Le proposte sono all’esame dei funzionari della New Development Bank (Ndb), l’istituto di credito con sede a Shanghai creato dalle nazioni Brics.

Non solo. Anche l’Argentina potrebbe entrare nella Banca dei Brics.

La presidente della Nuova banca di sviluppo (Nbd) dei Brics, l’ex presidente brasiliana Dilma Rousseff, ha infatti informato il ministro dell’Economia argentino, Sergio Massa, che il cda della banca ha formalmente consentito di votare l’ingresso dell’Argentina in tale istituto: lo rende noto l’agenzia Telam.

Rousseff ha comunicato la notizia a Massa durante una riunione svoltasi ieri nella sede della Nbd a Shanghai.

Si tratta di una decisione chiave per il Paese, soprattutto per la possibilità di assistenza in materia finanziaria a cui l’Argentina potrà accedere diventando membro della banca.

La proposta, promossa dal Brasile, si concretizzerà nell’incontro che i governatori della Nbd svolgeranno nella prima settimana di agosto in Sudafrica.

Juventus: penalizzazione, sconfitta e crollo in Borsa

Tre schiaffi in pochi giorni.
Bene invece il titolo della Lazio.

Giorni di poche glorie, gli ultimi, per i bianconeri.

La Juventus, infatti, è in netto calo dopo la penalizzazione di 10 punti, che a due giornate dalla fine del campionato sancisce una probabile esclusione del club torinese dalla Champions League.

Ben raccolta invece è la Lazio che, al secondo posto in classifica, brinda alla matematica certezza di parteciparvi.

Intorno alle 9,30 le azioni della Juve cedono l’1,8% a 0,28 euro dopo un avvio in calo di oltre il 3%, sempre sui minimi da metà 2022.

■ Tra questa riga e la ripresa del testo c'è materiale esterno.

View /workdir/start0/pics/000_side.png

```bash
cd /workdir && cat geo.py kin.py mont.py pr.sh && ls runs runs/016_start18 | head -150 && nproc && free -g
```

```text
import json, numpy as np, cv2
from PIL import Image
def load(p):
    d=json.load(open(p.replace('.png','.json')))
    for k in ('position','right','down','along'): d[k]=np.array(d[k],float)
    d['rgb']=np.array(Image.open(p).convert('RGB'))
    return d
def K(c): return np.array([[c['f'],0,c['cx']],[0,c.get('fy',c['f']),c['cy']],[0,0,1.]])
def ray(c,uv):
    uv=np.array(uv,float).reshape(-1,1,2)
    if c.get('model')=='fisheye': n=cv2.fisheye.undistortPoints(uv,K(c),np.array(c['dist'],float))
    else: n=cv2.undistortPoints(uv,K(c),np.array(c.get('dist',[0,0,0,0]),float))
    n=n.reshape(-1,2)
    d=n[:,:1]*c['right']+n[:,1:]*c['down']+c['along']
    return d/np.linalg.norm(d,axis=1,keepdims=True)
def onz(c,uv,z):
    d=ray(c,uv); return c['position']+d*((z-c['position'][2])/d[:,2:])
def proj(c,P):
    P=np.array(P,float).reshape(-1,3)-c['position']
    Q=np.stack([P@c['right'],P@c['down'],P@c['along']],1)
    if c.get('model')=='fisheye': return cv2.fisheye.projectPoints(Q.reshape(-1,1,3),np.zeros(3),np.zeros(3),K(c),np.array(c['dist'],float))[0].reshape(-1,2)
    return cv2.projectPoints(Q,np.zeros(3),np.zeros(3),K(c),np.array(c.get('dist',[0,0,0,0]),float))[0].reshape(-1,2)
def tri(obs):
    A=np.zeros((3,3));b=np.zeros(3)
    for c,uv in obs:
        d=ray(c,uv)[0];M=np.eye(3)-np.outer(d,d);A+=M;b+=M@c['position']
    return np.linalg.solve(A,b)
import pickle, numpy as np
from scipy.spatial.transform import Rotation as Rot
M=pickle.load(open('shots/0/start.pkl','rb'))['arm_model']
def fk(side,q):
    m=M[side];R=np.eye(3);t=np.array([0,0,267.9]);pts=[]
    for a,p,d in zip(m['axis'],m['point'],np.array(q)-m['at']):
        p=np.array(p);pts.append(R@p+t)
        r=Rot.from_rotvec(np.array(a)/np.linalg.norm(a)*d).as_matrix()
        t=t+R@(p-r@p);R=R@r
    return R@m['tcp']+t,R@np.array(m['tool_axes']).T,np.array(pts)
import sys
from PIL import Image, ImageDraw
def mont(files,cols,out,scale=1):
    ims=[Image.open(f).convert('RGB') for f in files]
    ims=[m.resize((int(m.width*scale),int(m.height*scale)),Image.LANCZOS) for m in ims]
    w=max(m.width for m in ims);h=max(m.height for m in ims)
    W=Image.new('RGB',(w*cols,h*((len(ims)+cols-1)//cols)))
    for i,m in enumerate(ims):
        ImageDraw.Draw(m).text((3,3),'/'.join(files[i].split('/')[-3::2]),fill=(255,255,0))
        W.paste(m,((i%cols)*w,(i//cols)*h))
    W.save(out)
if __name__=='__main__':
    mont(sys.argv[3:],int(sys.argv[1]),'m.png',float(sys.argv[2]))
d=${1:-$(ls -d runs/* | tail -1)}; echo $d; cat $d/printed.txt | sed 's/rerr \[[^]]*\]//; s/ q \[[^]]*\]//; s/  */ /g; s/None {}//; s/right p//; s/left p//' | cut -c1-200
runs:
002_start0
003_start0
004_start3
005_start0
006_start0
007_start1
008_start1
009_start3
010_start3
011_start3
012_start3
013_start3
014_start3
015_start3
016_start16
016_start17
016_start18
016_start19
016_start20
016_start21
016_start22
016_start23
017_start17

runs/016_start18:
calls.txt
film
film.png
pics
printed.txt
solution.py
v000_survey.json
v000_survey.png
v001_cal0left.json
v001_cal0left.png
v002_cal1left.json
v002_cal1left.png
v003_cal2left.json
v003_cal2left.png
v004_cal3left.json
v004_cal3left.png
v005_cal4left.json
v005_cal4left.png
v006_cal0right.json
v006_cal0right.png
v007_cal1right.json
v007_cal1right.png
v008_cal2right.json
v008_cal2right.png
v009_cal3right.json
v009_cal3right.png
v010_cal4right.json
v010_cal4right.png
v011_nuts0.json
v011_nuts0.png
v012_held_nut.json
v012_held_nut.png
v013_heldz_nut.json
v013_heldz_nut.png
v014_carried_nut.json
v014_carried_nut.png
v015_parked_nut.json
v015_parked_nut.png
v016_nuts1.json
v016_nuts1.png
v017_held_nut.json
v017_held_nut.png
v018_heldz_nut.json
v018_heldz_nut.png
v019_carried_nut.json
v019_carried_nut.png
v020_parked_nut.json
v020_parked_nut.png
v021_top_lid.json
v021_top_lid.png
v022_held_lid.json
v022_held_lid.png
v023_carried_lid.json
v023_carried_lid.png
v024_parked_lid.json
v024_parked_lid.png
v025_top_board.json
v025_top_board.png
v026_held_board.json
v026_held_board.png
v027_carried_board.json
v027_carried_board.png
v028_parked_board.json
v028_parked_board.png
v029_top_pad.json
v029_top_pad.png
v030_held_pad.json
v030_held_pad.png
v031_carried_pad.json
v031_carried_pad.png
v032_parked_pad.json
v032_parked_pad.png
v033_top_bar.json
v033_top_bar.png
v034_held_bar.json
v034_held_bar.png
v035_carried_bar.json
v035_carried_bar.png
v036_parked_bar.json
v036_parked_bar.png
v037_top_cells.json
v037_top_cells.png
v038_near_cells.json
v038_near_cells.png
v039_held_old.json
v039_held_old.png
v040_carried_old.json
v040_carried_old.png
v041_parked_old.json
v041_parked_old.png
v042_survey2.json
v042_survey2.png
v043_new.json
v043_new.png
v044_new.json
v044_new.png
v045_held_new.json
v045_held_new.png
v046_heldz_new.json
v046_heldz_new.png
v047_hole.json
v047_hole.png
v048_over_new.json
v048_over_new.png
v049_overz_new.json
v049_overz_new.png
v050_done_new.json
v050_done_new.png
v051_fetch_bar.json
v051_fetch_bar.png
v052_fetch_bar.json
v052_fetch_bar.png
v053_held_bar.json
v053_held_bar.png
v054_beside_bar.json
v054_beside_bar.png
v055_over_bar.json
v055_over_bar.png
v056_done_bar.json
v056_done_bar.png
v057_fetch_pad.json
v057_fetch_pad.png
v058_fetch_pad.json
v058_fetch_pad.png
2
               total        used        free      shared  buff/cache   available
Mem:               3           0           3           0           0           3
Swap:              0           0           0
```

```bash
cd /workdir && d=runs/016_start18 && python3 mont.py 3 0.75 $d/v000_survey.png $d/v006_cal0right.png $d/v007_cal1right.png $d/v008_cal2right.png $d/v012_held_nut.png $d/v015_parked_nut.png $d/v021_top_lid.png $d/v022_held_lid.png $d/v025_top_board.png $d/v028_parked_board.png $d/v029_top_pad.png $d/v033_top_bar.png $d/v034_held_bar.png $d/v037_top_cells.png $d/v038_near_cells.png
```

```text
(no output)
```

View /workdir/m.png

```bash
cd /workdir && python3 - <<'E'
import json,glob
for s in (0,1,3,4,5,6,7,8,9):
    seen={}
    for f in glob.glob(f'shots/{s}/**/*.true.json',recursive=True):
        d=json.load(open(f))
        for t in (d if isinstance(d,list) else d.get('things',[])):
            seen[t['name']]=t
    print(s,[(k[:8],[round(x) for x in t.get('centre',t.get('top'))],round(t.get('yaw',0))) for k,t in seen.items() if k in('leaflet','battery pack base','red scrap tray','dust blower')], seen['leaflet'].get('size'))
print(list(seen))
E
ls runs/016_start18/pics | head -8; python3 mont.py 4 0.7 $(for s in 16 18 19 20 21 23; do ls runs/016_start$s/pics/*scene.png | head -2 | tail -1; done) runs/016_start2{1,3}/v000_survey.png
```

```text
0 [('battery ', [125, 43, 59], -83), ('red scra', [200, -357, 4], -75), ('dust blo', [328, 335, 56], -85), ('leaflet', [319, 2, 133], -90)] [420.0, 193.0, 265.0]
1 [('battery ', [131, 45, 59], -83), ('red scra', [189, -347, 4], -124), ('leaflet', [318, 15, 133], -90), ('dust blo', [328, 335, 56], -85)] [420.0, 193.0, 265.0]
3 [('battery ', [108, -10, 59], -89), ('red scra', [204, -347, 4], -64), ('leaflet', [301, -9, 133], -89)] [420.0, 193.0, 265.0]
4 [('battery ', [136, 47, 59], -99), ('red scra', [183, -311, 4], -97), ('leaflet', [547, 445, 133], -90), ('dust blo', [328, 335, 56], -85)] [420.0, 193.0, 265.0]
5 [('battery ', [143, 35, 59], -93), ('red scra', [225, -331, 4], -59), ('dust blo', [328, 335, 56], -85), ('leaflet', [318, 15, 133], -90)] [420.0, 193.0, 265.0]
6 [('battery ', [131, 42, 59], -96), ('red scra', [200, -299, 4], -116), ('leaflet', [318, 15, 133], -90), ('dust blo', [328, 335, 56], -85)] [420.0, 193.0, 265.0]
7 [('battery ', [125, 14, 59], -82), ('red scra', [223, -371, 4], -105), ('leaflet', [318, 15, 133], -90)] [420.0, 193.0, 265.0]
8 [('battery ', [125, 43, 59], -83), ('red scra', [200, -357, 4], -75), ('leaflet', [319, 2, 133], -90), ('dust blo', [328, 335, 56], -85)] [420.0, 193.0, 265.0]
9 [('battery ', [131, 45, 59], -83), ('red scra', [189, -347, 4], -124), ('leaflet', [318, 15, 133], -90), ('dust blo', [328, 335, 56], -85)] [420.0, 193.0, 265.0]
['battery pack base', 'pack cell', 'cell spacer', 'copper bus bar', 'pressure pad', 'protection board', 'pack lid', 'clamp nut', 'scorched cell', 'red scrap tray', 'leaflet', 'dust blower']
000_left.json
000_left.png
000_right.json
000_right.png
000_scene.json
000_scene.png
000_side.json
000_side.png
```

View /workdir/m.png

Lazio in crescita a 1,12 euro con il titolo che si muove sui massimi dal 17 aprile scorso, come riporta Reuters.

La Corte Federale di Appello della Figc ha inflitto al club dieci punti di penalizzazione nella corrente stagione di Serie A nell’ambito del cosiddetto “caso plusvalenze“.

In campionato, i bianconeri hanno perso 4-1 fuori casa contro l’Empoli e sono scivolati al settimo posto a due giornate dalla fine della stagione.

Un trader sottolinea che con 10 punti di penalizzazione la Juve è al momento fuori dalla Champions e, pertanto, peseranno sui conti i mancati introiti derivanti da questa importante competizione.

Argentina: Banca centrale porta i tassi la 97%

Inflazione al 109%.
I prestiti vanno resi sostanzialmente al doppio dell’importo.

La Banca centrale d’Argentina ha alzato il suo tasso di riferimento di 600 punti base al 97% per combattere un’inflazione arrivata al 109% in aprile.

Si tratta del secondo maxi rialzo in un mese, con l’obiettivo di ‘evitare che la volatilità finanziaria agisca come un motore anticipatore dell’inflazione‘, ha spiegato l’istituto in una nota riportata da Il Sole 24 Ore.

Per capire meglio il concetto, è come se in Italia per ogni euro preso in prestito se ne dovessero restituire 1,97: praticamente il doppio.